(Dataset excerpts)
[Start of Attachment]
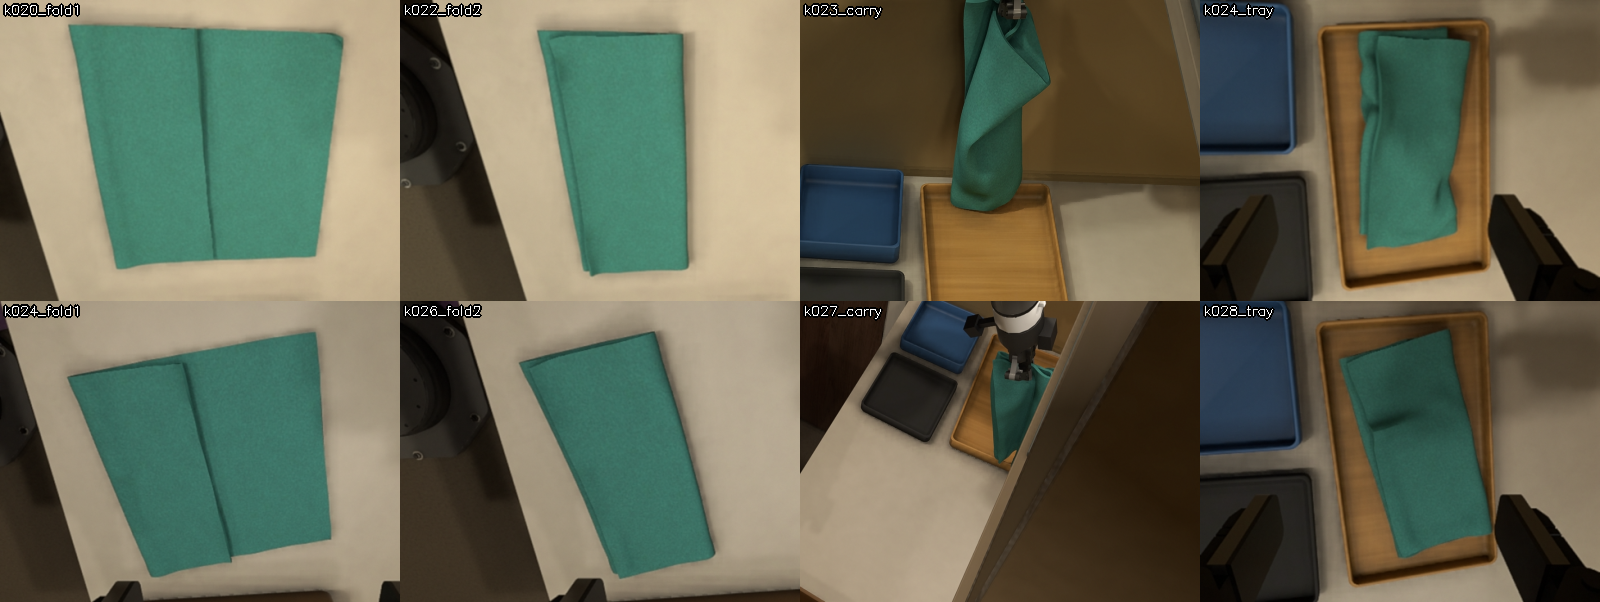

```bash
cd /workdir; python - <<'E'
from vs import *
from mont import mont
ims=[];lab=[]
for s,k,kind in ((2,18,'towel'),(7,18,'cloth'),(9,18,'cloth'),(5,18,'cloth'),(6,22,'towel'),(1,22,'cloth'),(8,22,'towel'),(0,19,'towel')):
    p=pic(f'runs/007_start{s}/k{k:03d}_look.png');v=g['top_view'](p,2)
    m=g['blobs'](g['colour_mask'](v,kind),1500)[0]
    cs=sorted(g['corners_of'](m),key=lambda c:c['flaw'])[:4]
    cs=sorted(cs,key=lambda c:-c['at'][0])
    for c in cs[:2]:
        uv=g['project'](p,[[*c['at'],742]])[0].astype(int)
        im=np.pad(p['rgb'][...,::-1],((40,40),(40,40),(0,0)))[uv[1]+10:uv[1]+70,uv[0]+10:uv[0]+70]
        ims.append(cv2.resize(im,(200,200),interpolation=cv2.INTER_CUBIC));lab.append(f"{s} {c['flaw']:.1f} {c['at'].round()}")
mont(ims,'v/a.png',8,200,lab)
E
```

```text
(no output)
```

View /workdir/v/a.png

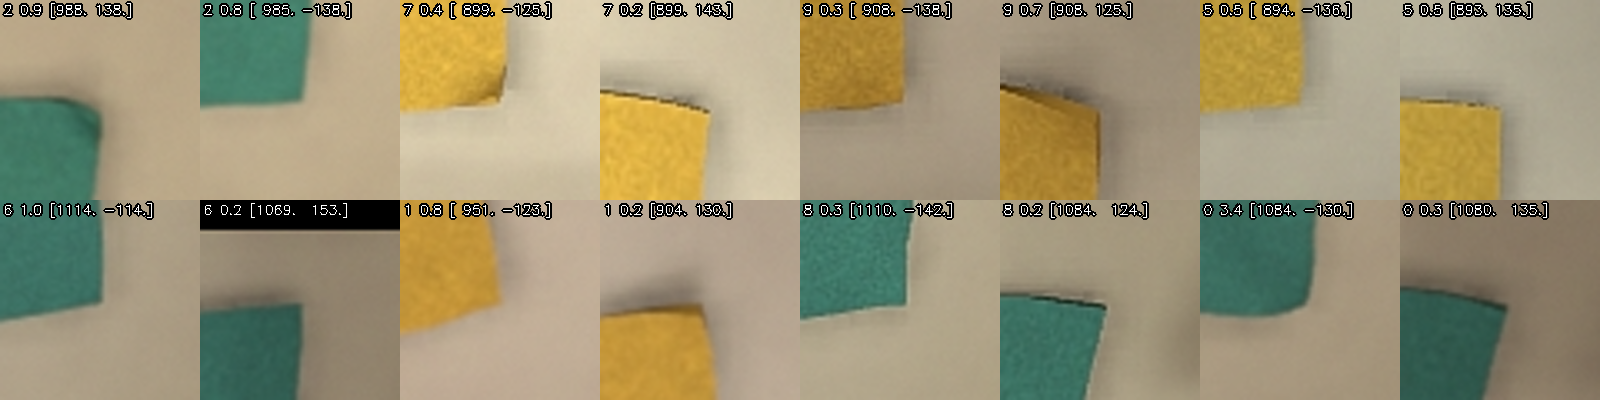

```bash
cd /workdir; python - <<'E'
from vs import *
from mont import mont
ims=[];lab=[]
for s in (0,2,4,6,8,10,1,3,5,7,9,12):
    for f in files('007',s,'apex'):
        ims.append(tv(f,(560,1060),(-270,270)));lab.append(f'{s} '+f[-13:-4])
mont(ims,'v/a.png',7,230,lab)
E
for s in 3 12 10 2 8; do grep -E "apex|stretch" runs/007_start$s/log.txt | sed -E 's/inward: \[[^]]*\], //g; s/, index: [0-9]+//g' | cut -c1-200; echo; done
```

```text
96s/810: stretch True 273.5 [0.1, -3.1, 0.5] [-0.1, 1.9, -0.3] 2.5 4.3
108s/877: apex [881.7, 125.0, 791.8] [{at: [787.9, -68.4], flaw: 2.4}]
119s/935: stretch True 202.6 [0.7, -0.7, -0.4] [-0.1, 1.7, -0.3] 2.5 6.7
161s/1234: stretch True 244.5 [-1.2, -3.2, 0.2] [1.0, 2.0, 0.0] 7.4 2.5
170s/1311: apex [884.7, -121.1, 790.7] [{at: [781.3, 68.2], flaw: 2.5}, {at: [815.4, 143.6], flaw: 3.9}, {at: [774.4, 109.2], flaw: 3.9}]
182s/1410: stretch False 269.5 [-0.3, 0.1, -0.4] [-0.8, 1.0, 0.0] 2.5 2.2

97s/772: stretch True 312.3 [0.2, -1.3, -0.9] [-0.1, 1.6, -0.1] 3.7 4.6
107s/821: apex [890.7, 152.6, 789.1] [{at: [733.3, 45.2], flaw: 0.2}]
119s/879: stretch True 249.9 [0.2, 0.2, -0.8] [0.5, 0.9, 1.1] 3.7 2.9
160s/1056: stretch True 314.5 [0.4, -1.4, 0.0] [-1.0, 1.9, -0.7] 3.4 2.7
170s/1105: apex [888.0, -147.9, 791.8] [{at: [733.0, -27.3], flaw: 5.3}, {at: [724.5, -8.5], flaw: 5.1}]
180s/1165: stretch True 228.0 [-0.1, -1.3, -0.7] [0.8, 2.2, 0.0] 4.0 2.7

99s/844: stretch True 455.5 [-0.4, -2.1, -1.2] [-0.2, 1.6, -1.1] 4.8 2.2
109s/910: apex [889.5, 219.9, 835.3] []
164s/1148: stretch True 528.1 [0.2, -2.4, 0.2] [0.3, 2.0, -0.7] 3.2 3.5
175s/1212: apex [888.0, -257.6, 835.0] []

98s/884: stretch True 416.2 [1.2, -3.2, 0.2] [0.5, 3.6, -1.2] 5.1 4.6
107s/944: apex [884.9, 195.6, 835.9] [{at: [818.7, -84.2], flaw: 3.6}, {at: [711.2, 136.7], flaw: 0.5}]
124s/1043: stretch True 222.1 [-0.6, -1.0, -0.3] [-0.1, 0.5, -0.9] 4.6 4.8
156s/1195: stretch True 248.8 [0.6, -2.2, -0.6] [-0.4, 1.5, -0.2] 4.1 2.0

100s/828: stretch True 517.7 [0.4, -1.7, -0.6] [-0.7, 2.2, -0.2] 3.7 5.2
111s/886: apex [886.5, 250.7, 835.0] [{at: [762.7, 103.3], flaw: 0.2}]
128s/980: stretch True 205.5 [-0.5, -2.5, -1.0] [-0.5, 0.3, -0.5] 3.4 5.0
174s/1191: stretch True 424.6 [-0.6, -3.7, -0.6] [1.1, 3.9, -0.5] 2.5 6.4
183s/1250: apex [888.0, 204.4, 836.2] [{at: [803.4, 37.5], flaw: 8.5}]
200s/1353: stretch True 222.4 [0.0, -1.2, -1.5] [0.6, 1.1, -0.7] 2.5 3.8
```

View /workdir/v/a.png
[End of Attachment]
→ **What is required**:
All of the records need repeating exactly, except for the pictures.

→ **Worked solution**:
```bash
cd /workdir; python - <<'E'
from vs import *
from mont import mont
ims=[];lab=[]
for s,k,kind in ((2,18,'towel'),(7,18,'cloth'),(9,18,'cloth'),(5,18,'cloth'),(6,22,'towel'),(1,22,'cloth'),(8,22,'towel'),(0,19,'towel')):
    p=pic(f'runs/007_start{s}/k{k:03d}_look.png');v=g['top_view'](p,2)
    m=g['blobs'](g['colour_mask'](v,kind),1500)[0]
    cs=sorted(g['corners_of'](m),key=lambda c:c['flaw'])[:4]
    cs=sorted(cs,key=lambda c:-c['at'][0])
    for c in cs[:2]:
        uv=g['project'](p,[[*c['at'],742]])[0].astype(int)
        im=np.pad(p['rgb'][...,::-1],((40,40),(40,40),(0,0)))[uv[1]+10:uv[1]+70,uv[0]+10:uv[0]+70]
        ims.append(cv2.resize(im,(200,200),interpolation=cv2.INTER_CUBIC));lab.append(f"{s} {c['flaw']:.1f} {c['at'].round()}")
mont(ims,'v/a.png',8,200,lab)
E
```

```text
(no output)
```

View /workdir/v/a.png


```bash
cd /workdir; python - <<'E'
from vs import *
from mont import mont
ims=[];lab=[]
for s in (0,2,4,6,8,10,1,3,5,7,9,12):
    for f in files('007',s,'apex'):
        ims.append(tv(f,(560,1060),(-270,270)));lab.append(f'{s} '+f[-13:-4])
mont(ims,'v/a.png',7,230,lab)
E
for s in 3 12 10 2 8; do grep -E "apex|stretch" runs/007_start$s/log.txt | sed -E 's/inward: \[[^]]*\], //g; s/, index: [0-9]+//g' | cut -c1-200; echo; done
```

```text
96s/810: stretch True 273.5 [0.1, -3.1, 0.5] [-0.1, 1.9, -0.3] 2.5 4.3
108s/877: apex [881.7, 125.0, 791.8] [{at: [787.9, -68.4], flaw: 2.4}]
119s/935: stretch True 202.6 [0.7, -0.7, -0.4] [-0.1, 1.7, -0.3] 2.5 6.7
161s/1234: stretch True 244.5 [-1.2, -3.2, 0.2] [1.0, 2.0, 0.0] 7.4 2.5
170s/1311: apex [884.7, -121.1, 790.7] [{at: [781.3, 68.2], flaw: 2.5}, {at: [815.4, 143.6], flaw: 3.9}, {at: [774.4, 109.2], flaw: 3.9}]
182s/1410: stretch False 269.5 [-0.3, 0.1, -0.4] [-0.8, 1.0, 0.0] 2.5 2.2

97s/772: stretch True 312.3 [0.2, -1.3, -0.9] [-0.1, 1.6, -0.1] 3.7 4.6
107s/821: apex [890.7, 152.6, 789.1] [{at: [733.3, 45.2], flaw: 0.2}]
119s/879: stretch True 249.9 [0.2, 0.2, -0.8] [0.5, 0.9, 1.1] 3.7 2.9
160s/1056: stretch True 314.5 [0.4, -1.4, 0.0] [-1.0, 1.9, -0.7] 3.4 2.7
170s/1105: apex [888.0, -147.9, 791.8] [{at: [733.0, -27.3], flaw: 5.3}, {at: [724.5, -8.5], flaw: 5.1}]
180s/1165: stretch True 228.0 [-0.1, -1.3, -0.7] [0.8, 2.2, 0.0] 4.0 2.7

99s/844: stretch True 455.5 [-0.4, -2.1, -1.2] [-0.2, 1.6, -1.1] 4.8 2.2
109s/910: apex [889.5, 219.9, 835.3] []
164s/1148: stretch True 528.1 [0.2, -2.4, 0.2] [0.3, 2.0, -0.7] 3.2 3.5
175s/1212: apex [888.0, -257.6, 835.0] []

98s/884: stretch True 416.2 [1.2, -3.2, 0.2] [0.5, 3.6, -1.2] 5.1 4.6
107s/944: apex [884.9, 195.6, 835.9] [{at: [818.7, -84.2], flaw: 3.6}, {at: [711.2, 136.7], flaw: 0.5}]
124s/1043: stretch True 222.1 [-0.6, -1.0, -0.3] [-0.1, 0.5, -0.9] 4.6 4.8
156s/1195: stretch True 248.8 [0.6, -2.2, -0.6] [-0.4, 1.5, -0.2] 4.1 2.0

100s/828: stretch True 517.7 [0.4, -1.7, -0.6] [-0.7, 2.2, -0.2] 3.7 5.2
111s/886: apex [886.5, 250.7, 835.0] [{at: [762.7, 103.3], flaw: 0.2}]
128s/980: stretch True 205.5 [-0.5, -2.5, -1.0] [-0.5, 0.3, -0.5] 3.4 5.0
174s/1191: stretch True 424.6 [-0.6, -3.7, -0.6] [1.1, 3.9, -0.5] 2.5 6.4
183s/1250: apex [888.0, 204.4, 836.2] [{at: [803.4, 37.5], flaw: 8.5}]
200s/1353: stretch True 222.4 [0.0, -1.2, -1.5] [0.6, 1.1, -0.7] 2.5 3.8
```

View /workdir/v/a.png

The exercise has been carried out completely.